Many many years ago before we got married, I was hospitalized with a hot gall bladder, and had to have surgery. I can't forget the women who shared my room, a complete stranger, who although wasn't someone I was going to be great buddies with, we could shoot the breeze waiting for our family to visit and wait to be discharged. After the first time she met my then boyfriend and now husband, every time right before visitors hours, my fellow surgery pal would start taking off her clothes. It was one of the most surprising things I had seen up to that point, there was nothing at all attractive about this woman, but I guess she thought her lady parts were something every man should see at least once in their lifetime. And if she thought they didn't notice she just did it again and again, Dad hadn't told me about women like her.
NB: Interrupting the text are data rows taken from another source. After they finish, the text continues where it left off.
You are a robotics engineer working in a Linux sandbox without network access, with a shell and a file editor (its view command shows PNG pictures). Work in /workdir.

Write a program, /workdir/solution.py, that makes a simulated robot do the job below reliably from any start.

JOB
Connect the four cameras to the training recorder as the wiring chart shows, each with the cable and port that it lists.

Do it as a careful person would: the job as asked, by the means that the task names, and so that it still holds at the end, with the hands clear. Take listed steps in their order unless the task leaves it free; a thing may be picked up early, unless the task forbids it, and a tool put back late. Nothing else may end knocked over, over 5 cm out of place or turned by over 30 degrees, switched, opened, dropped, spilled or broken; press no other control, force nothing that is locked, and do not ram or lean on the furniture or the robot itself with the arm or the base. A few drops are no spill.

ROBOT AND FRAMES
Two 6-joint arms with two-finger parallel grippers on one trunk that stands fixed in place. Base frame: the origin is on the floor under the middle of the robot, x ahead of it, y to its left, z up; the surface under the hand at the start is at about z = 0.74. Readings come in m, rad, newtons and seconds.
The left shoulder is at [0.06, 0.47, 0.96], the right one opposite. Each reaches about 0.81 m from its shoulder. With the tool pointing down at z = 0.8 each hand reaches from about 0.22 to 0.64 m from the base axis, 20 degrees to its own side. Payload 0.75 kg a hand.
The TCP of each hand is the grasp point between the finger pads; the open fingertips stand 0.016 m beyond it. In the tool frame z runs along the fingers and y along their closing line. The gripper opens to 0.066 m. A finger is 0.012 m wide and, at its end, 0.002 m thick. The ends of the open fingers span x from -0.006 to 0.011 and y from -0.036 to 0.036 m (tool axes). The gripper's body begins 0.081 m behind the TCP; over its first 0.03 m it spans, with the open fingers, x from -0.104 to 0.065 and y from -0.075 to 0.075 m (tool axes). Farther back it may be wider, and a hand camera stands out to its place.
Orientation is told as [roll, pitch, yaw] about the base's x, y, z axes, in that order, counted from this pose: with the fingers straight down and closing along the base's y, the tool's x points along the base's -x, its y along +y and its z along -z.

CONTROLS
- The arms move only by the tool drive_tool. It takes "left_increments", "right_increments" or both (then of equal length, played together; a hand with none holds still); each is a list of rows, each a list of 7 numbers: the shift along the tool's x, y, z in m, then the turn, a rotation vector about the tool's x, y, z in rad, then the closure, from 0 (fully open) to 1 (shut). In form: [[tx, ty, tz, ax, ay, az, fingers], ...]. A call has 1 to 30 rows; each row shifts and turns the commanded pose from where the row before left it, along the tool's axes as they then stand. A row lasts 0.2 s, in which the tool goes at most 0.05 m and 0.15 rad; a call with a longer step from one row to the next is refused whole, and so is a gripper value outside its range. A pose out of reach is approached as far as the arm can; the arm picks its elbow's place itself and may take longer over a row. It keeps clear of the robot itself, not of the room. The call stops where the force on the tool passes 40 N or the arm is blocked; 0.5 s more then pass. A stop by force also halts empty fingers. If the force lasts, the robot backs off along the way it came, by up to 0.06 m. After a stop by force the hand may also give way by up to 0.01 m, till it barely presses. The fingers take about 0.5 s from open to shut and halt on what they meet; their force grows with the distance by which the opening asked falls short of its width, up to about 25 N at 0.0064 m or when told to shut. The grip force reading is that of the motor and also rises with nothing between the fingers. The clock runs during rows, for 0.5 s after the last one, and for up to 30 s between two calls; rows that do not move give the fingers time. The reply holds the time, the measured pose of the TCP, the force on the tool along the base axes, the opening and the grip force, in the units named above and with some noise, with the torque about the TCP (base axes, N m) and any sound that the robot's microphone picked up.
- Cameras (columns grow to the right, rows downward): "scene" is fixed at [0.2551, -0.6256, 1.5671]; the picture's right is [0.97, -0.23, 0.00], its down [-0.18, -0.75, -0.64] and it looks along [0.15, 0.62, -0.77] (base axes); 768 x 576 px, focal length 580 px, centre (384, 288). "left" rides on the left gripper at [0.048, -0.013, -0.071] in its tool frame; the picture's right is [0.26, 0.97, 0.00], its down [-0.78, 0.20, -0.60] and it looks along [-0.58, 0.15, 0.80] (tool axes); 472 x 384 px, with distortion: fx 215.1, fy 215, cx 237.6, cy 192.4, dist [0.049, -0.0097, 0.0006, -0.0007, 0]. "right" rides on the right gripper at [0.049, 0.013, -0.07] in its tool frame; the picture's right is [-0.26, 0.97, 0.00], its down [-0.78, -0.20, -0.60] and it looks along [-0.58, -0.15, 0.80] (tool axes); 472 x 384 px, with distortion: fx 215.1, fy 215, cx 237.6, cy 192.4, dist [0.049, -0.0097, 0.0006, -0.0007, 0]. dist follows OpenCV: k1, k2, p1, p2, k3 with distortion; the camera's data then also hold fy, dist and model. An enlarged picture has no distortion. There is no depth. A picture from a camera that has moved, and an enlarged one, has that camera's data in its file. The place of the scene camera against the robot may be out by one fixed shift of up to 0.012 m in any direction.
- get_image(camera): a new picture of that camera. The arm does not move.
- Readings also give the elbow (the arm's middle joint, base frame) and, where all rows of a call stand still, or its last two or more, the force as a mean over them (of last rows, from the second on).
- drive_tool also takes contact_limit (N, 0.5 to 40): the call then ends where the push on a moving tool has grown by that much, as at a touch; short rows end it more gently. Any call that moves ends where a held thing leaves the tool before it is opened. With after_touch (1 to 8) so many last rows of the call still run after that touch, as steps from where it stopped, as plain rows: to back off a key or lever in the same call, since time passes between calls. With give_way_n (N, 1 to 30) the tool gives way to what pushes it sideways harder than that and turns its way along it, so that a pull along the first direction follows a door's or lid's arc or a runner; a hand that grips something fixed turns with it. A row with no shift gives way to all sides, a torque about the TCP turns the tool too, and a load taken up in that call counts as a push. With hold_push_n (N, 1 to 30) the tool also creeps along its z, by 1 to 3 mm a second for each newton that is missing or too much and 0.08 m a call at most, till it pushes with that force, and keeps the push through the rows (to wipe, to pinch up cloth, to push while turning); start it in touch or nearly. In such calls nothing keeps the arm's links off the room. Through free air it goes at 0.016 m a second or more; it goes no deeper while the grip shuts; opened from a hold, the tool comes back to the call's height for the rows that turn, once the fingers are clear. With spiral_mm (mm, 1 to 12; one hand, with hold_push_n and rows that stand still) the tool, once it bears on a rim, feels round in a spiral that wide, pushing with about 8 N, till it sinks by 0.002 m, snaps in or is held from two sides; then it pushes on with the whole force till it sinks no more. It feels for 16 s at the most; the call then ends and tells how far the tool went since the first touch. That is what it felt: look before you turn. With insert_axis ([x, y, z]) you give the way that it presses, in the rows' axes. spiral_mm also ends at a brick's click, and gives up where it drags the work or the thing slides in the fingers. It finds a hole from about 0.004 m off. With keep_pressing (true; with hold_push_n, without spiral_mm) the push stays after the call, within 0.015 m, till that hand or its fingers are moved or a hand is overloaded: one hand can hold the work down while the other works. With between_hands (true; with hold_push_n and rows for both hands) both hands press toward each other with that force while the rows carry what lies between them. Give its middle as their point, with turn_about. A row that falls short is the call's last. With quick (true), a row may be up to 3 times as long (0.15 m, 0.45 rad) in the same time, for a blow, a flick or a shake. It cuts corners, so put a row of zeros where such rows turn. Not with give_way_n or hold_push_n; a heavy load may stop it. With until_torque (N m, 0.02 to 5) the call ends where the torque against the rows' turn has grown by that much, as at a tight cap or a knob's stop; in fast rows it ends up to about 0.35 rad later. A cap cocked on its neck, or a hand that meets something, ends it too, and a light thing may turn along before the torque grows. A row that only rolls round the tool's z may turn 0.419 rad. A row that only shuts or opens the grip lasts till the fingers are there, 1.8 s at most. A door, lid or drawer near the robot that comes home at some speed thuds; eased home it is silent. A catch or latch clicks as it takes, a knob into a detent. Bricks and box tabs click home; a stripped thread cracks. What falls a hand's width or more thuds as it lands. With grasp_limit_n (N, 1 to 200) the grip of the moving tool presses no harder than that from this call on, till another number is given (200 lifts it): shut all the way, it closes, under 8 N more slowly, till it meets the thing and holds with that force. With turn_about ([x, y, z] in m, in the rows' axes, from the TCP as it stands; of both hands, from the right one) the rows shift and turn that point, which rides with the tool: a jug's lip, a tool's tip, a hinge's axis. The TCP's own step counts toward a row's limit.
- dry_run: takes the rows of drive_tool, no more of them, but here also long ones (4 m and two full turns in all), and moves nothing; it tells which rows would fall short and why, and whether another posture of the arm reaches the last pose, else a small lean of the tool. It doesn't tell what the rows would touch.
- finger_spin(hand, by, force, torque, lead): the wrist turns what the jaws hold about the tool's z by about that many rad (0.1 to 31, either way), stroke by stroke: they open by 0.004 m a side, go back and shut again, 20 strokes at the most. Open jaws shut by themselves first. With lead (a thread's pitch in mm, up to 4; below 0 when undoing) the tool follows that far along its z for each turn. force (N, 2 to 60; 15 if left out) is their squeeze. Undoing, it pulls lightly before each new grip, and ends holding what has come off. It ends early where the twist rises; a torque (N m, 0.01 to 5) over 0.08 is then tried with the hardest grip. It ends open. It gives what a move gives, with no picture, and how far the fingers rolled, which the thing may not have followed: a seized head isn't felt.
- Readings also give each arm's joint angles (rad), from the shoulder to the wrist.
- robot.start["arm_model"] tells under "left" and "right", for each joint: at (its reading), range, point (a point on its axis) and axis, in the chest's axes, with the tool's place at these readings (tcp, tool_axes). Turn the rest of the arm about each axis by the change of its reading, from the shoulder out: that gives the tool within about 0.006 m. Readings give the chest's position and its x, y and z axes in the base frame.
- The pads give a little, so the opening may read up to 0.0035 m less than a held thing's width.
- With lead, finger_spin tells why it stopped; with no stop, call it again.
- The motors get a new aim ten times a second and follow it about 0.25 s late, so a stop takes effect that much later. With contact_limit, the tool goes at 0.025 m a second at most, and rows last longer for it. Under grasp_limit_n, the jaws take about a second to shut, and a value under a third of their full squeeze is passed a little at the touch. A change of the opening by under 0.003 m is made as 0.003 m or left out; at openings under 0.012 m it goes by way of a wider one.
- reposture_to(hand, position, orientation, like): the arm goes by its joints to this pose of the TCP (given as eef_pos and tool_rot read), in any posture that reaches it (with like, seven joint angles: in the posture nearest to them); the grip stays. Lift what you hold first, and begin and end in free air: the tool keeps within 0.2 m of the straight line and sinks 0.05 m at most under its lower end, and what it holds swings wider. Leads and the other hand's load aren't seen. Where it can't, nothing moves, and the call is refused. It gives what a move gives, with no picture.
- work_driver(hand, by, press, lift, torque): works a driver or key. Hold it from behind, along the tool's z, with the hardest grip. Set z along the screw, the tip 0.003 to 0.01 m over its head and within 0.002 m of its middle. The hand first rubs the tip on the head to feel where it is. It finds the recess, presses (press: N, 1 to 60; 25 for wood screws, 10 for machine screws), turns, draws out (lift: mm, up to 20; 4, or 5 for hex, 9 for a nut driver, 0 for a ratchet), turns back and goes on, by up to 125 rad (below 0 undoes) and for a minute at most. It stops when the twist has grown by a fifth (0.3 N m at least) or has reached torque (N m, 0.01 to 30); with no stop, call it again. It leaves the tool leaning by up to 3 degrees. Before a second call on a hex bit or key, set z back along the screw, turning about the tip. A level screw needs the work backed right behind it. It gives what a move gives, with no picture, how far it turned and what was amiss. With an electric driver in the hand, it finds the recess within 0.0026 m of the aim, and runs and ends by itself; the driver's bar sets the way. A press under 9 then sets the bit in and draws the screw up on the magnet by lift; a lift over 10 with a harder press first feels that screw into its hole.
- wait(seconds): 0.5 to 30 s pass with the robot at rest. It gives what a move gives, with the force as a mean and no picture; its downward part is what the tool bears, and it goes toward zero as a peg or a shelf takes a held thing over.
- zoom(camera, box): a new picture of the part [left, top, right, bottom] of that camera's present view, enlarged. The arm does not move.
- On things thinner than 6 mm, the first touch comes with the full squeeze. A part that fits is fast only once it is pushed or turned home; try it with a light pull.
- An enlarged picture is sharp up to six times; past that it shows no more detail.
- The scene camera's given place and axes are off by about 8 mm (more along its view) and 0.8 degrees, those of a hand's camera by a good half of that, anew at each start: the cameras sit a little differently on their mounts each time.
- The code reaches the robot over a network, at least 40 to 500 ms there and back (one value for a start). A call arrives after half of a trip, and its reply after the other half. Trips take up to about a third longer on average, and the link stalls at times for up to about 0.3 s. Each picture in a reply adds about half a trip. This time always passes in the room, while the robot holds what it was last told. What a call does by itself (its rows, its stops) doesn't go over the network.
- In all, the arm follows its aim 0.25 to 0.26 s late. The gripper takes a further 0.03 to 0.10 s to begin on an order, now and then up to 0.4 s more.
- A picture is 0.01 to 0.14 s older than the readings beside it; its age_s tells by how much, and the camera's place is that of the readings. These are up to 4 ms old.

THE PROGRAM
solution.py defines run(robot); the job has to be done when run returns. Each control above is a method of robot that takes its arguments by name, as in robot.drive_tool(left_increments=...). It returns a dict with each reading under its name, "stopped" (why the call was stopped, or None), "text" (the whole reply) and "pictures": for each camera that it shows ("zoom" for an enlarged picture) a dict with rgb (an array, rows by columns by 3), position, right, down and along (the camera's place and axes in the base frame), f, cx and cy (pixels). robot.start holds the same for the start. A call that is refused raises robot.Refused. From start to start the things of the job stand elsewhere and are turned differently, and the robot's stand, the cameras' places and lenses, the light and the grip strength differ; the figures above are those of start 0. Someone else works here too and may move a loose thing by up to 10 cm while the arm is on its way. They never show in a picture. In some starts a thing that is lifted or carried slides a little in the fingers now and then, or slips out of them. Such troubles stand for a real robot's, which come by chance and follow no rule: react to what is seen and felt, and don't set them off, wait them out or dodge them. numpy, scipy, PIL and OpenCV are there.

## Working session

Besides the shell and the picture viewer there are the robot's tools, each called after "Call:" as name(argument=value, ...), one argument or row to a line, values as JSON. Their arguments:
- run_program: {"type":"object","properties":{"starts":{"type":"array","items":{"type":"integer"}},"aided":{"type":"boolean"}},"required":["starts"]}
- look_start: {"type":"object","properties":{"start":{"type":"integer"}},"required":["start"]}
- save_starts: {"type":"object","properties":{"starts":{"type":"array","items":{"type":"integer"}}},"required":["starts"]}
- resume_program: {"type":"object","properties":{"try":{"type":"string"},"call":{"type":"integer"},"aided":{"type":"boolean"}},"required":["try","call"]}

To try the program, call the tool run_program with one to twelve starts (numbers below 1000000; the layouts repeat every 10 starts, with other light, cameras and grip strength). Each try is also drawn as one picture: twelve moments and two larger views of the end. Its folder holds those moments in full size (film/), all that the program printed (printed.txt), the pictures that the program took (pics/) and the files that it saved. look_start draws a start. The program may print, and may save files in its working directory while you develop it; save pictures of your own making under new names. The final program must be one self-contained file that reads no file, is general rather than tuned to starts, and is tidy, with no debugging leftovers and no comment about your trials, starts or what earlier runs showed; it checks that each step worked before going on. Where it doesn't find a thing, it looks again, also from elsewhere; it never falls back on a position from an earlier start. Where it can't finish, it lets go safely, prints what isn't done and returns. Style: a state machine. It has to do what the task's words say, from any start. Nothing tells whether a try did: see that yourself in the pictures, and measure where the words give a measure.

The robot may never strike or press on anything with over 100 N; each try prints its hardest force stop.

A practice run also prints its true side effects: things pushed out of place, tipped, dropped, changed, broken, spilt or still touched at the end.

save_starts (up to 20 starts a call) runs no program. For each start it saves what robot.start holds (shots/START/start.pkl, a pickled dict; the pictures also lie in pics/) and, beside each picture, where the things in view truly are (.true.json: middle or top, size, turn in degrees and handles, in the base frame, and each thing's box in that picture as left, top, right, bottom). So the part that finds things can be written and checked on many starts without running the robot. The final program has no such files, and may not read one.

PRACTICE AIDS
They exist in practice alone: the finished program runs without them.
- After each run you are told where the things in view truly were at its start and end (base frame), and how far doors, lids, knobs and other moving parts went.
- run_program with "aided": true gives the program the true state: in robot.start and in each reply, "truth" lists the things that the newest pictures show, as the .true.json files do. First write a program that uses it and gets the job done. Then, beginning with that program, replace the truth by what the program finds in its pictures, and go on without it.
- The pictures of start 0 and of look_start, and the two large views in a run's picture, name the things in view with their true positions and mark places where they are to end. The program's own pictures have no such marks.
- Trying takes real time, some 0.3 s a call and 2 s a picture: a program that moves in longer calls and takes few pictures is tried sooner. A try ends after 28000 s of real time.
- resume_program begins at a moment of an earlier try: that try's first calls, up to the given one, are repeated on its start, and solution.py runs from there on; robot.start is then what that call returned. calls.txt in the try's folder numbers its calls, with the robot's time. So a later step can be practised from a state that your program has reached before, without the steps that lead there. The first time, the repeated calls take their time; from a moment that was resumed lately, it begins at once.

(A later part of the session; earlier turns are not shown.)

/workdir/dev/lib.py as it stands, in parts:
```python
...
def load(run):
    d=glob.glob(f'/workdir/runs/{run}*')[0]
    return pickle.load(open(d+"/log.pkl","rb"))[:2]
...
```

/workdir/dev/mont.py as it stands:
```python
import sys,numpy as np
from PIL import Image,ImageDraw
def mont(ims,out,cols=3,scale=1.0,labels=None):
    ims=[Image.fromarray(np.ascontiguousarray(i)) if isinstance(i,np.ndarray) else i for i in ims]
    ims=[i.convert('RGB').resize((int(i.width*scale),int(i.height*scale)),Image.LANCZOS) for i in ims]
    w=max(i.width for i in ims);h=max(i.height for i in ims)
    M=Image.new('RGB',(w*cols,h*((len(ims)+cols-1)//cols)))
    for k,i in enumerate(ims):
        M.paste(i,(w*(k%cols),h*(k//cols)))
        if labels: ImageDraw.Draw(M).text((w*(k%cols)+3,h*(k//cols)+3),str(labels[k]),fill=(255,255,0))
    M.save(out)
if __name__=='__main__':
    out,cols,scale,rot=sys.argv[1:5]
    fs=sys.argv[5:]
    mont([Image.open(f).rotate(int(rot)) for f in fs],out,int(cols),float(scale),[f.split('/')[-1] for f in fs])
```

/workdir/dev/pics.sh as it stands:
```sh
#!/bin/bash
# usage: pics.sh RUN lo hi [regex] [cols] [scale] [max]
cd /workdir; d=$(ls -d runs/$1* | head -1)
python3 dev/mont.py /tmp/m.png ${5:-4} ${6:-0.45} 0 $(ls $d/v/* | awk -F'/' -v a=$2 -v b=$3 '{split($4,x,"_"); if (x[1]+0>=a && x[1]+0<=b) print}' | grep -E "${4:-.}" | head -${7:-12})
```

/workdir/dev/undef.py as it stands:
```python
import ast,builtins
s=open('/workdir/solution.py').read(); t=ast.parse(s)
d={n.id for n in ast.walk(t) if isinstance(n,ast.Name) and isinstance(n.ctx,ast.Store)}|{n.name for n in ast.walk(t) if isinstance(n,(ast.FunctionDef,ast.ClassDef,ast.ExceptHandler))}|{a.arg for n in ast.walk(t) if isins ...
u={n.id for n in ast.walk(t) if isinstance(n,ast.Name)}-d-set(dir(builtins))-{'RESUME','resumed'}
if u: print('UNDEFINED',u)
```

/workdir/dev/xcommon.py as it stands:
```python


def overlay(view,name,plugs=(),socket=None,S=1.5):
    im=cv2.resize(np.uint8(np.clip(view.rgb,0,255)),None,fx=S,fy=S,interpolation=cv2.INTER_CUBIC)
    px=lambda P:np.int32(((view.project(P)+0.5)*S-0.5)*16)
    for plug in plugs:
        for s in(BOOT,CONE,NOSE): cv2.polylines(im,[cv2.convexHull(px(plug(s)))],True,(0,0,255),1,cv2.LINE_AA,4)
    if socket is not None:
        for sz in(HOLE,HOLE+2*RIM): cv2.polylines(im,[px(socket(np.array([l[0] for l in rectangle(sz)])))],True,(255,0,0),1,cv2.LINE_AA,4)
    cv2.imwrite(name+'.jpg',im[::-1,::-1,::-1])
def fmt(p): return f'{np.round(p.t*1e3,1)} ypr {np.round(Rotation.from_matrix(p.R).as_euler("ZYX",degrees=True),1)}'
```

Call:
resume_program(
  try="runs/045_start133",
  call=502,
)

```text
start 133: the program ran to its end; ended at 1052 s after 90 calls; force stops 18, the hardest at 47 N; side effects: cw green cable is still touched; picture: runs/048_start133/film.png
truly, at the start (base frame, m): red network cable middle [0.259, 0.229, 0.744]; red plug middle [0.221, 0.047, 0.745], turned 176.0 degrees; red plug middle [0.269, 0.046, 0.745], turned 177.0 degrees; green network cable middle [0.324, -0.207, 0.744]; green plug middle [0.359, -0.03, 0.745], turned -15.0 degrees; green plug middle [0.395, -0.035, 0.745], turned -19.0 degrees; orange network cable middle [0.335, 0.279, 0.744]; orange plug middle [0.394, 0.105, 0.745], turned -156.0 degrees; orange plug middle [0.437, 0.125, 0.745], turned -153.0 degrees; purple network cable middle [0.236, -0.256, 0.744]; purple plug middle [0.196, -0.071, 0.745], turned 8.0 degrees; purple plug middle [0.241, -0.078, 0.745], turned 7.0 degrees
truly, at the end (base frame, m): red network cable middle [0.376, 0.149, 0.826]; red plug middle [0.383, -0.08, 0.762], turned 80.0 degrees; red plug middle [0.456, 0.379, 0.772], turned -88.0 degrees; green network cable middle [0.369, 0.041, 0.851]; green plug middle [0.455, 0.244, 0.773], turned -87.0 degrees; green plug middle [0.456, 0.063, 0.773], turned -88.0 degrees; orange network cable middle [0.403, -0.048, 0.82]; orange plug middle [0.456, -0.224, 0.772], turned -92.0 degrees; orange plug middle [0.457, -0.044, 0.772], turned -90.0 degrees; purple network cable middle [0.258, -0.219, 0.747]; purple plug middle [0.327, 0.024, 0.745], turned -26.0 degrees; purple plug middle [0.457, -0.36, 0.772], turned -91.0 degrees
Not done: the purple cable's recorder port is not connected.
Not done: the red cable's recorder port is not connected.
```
My poor husband would just pull the curtain to avoid watching her pathetic display and I was still pretty young so I would stuff a pillow over my mouth because I didn't want her to hear me laugh and think I was mean. I know its dumb, but I was young, never occured to me she didn't care what I thought. It was so unreal, I couldn't even get angry, it was so sad, and I wasn't happy that it struck me so funny. God what I could do for a repeat of that display at my age now. Maybe youth really is wasted on the young.

I don't know why she did it, or why she thought anyone wanted to see her posing with the 9 inch surgical scar down her stomach, or walking around in the hospital slippers all blubbery and bare ass, but it's a safe bet it wasn't the first time she flashed anyone nor the last.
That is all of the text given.